Post n°60 pubblicato il 24 Ottobre 2007 da svitol5
 
Foto di svitol5

Il 24 Ottobre di 90 anni fa si concluse una battaglia che segnò profondamente la storia dell’allora ancora giovane Esercito italiano. La Grande Guerra fu vinta comunque un anno dopo ma Caporetto rimase per decenni come un’onta di vergogna stampata in modo indelebile su tutta una nazione.

Parliamo di Caporetto e dello sfondamento delle truppe Austro – Tedesche del 1917 che provocò una delle più gravi sconfitte militari italiane. La retorica storica che abbiamo subito su tutti i testi scolastici ha sempre parlato di vergogna nazionale, sfacelo degli eserciti, inadeguatezza dei generali, capitolazioni di massa: in pratica una discesa agli inferi seguita poi dalla resurrezione patriottica sul Piave che “mormorava”.

Eppure non è stato così: la rappresentazione della “vigliaccheria italiana” non corrispondeva alla realtà. Ho letto con molto interesse la recensione del libro “I nemici di Rommel” dello storico Paolo Gaspari che raccoglie innumerevoli testimonianze di ufficiali italiani fatti prigionieri che ribaltano completamente gli stereotipi che ci siamo costruiti intorno a questa battaglia.

In pratica quindi a cosa si deve attribuire questa sconfitta? Semplicemente all’esito scontato di una inferiorità tattica, di addestramento e di armamento. L’esercito tedesco aveva in dotazione delle mitragliatrici moderne in grado avere una potenza di fuoco impensata per quei tempi oltre ad una elevata capacità di comunicazione tra i reparti.

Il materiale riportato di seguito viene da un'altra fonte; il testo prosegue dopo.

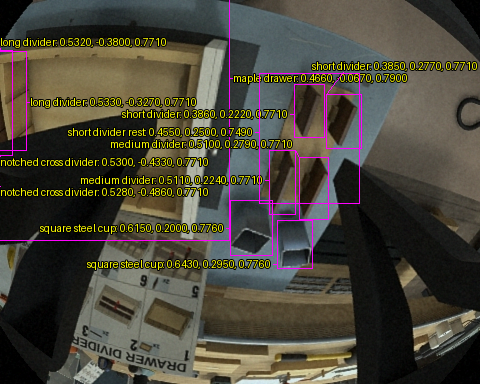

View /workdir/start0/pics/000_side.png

Ma la vera arma vincente fu la tattica: in pratica, dato che gli austro-tedeschi, avendo truppe meno numerose, sfruttavano la guerriglia velocissima di reparti poco numerosi ma estremamente efficaci nel colpire e poi dileguarsi. Gli italiani abituati alla guerra di posizione statica rimasero sconcertati di fronte a quella tattica estremamente moderna del “mordi e fuggi”. L’effetto di questa tattica fu micidiale sia per le perdite elevatissime provocate dalle mitragliatrici, ma forse soprattutto per la sorpresa e la paura conseguente delle truppe italiane di fronte a questa massa di fuoco e velocità del nemico. I racconti di questi ufficiali dovevano anche servire per costruire una memoria difensiva verso le commissioni di inchiesta che si tennero per cercare di capire le cause della disfatta.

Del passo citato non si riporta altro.